Dietary advice will form the backbone of a diabetic's future management and it is therefore crucial to get the right message across from the outset. Poor information delivered early in management can have adverse short, and long-term effects, and should be avoided. The aims of dietary advice should be to minimize symptoms of hyperglycaemia, minimize the risk of hypoglycaemia, and to promote weight loss, while ensuring that any proposed changes are tolerable and sustainable (Frost et al., 1991). Remember that in encouraging the patient to make (possibly) substantial changes to their dietary intake you will be asking them to change life-long habits, to stop doing things they enjoy (and perhaps replace with less-well-received alternatives) and will at first appear to be asking them to make changes that will diminish their ability to socialize with family and friends at the dinner table and on special occasions. For most new diabetics, but depending on the severity of their glycaemia, it is perhaps best to keep the message simple at first, to avoid alienation or confusion.
Dietary changes should modify, rather than totally change the patient's eating pattern. Total calorie intake should be restricted to that needed to achieve and maintain an agreed target weight. At least half the energy intake should be made up of carbohydrate, and from mainly complex carbohydrates, with a high fibre content. At least five portions, and preferably more, of fruit and vegetables should be consumed every day (a portion is 80 g but is most simply measured as one handful), refined carbohydrates in the form of sugary food and drinks should be reduced. Total fat intake should be reduced, and saturated (animal) fats replaced with monounsaturated and polyunsaturated fats commonly found in oily fish and green leafy vegetables (Royal College of General Practitioners, 1994). Dietary salt should be reduced, alcohol intake should be in moderation, and special 'diabetic' products which are high in calories are not to be recommended. Much can be achieved from a few simple dietetic changes.

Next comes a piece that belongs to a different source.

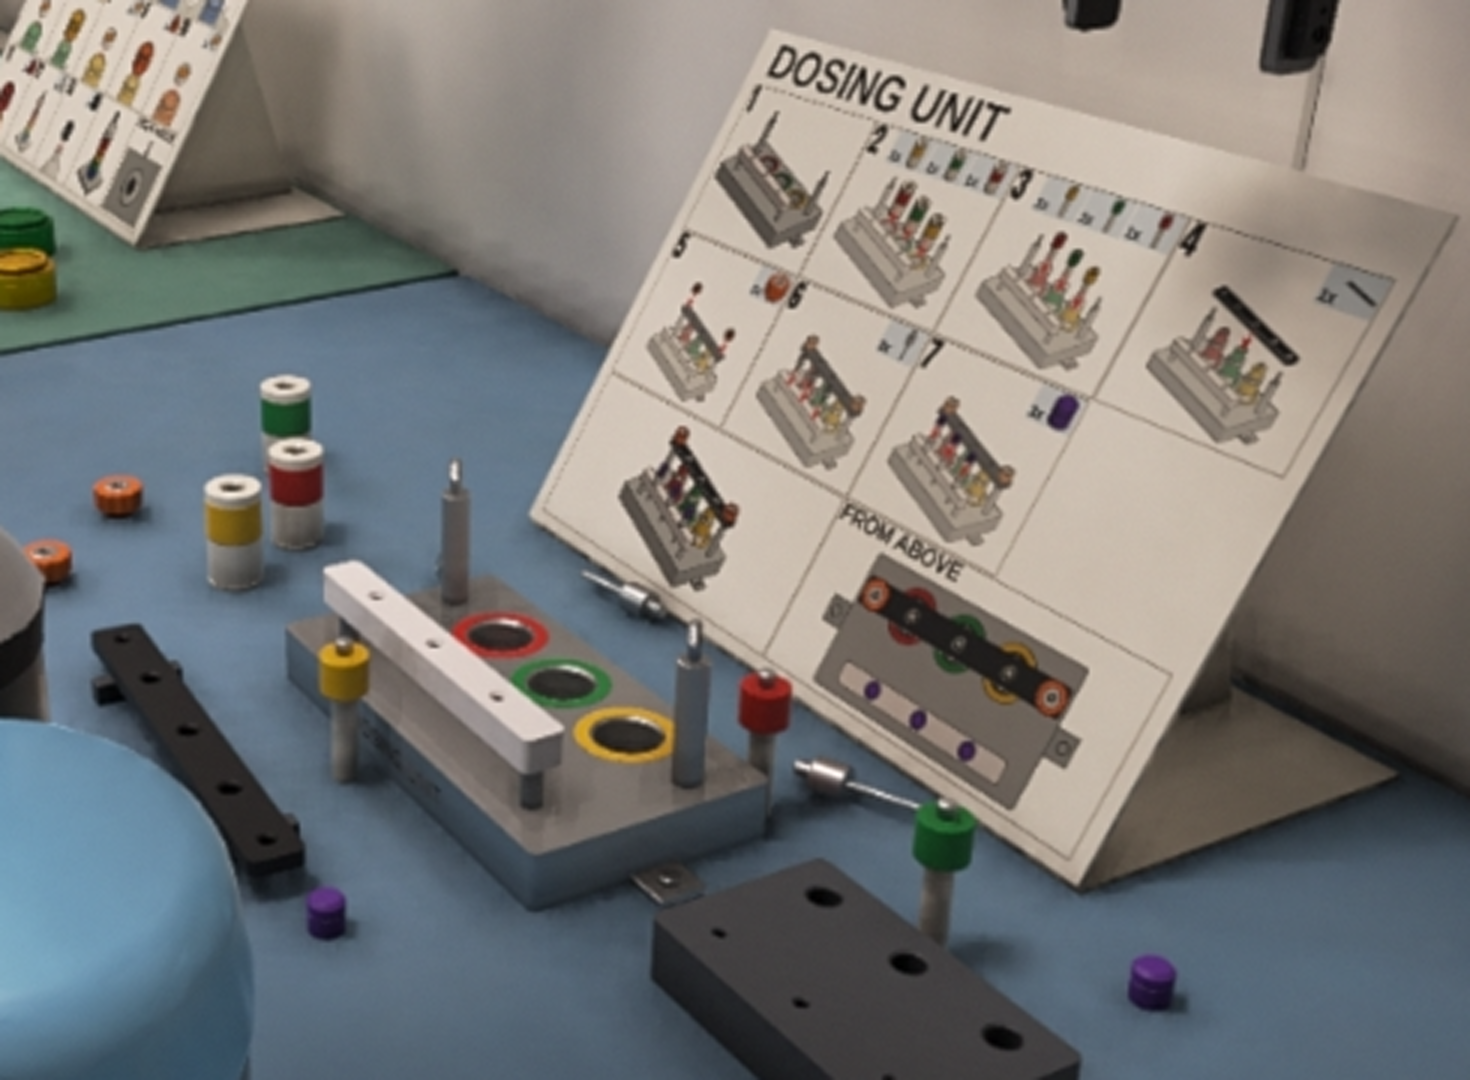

Over the next few appointments, and depending on the symptomatic and glycaemic response, advice can begin to specifically promote weight loss, to include detailed information on reducing portion sizes, reducing calorific intake by 600 kcal (or 20 per cent) daily, calorie calculations for specific and favourite foods, and steps to maximize the potential for a daily intake of at least five portions of fruit and vegetables, an increase in dietary protein and fibre, a reduction of fat intake to less than 10 per cent, and moderation of carbohydrate intake to 50 per cent of calorific intake. Although it may sound rather simplistic, asking the patient to complete a 'food diary' for 1 week can provide both the clinician and the patient with invaluable information. In the absence of a pre-printed diary form, a simple A4 piece of paper, marked off into days of the week will suffice. By the end of the week the patient will usually have begun to make some changes as they confront their previously unrecognized, or unacknowledged habits. Comments such as 'I never realized I ate so much between meals', or 'I wasn't aware that I used so much sugar in my tea over the course of the day' are not unusual when the patient presents the diary. For those patients whose diaries are awash with high sugar, high fat foods, and frequent snacking, it is best to select only a few possible changes to suggest to the patient, the ultimate choice of what to alter resting with the patient. A repeat food diary after a few weeks will present further opportunity assist the patient in refining their intake even further. Some patients will want to become expert in managing their diet, to facilitate weight loss, and to exert maximum control of the diabetes. The general practitioner and nurse can be a useful source of information material to aid patient education, by using published healthy eating leaflets and manuals.
For those general practitioners or nurses who lack experience or confidence to advise new diabetics on dietary matters, referral to a community based dietitian is essential. An experienced dietitian is ideally placed to provide detailed, but pragmatic dietary advice to facilitate an immediate improvement in symptomatology, but also to promote long-term dietary control of diabetes. Community dietitians are unfortunately an uncommon commodity in practice but when available to the primary care team the value of their contribution can be immense.
The role of the practice receptionist is all too often overlooked. Whilst not directly involved in patient care, they are usually closely involved in administering practice-based diabetic clinics and administering annual examination recall systems and encouraging patients to attend. An informed and enthusiastic receptionist can play a significant role in ensuring patients receive the clinical care they require, by being alert to previous non-attendance and under-use of regular diabetic medication, and responding positively to requests for consultations by the patient. The receptionist team can also play a significant part in developing obesity management services in primary care. The National Obesity Forum's annual Award for Excellence in Obesity Management in Primary Care (Lean et al., 1991) receives entries from many excellent practice-based weight-loss programmes (incorporating diabetic management) which have been initiated, and run, by the receptionists, who have then gone on to enthuse and involve the rest of the primary care team in the practice.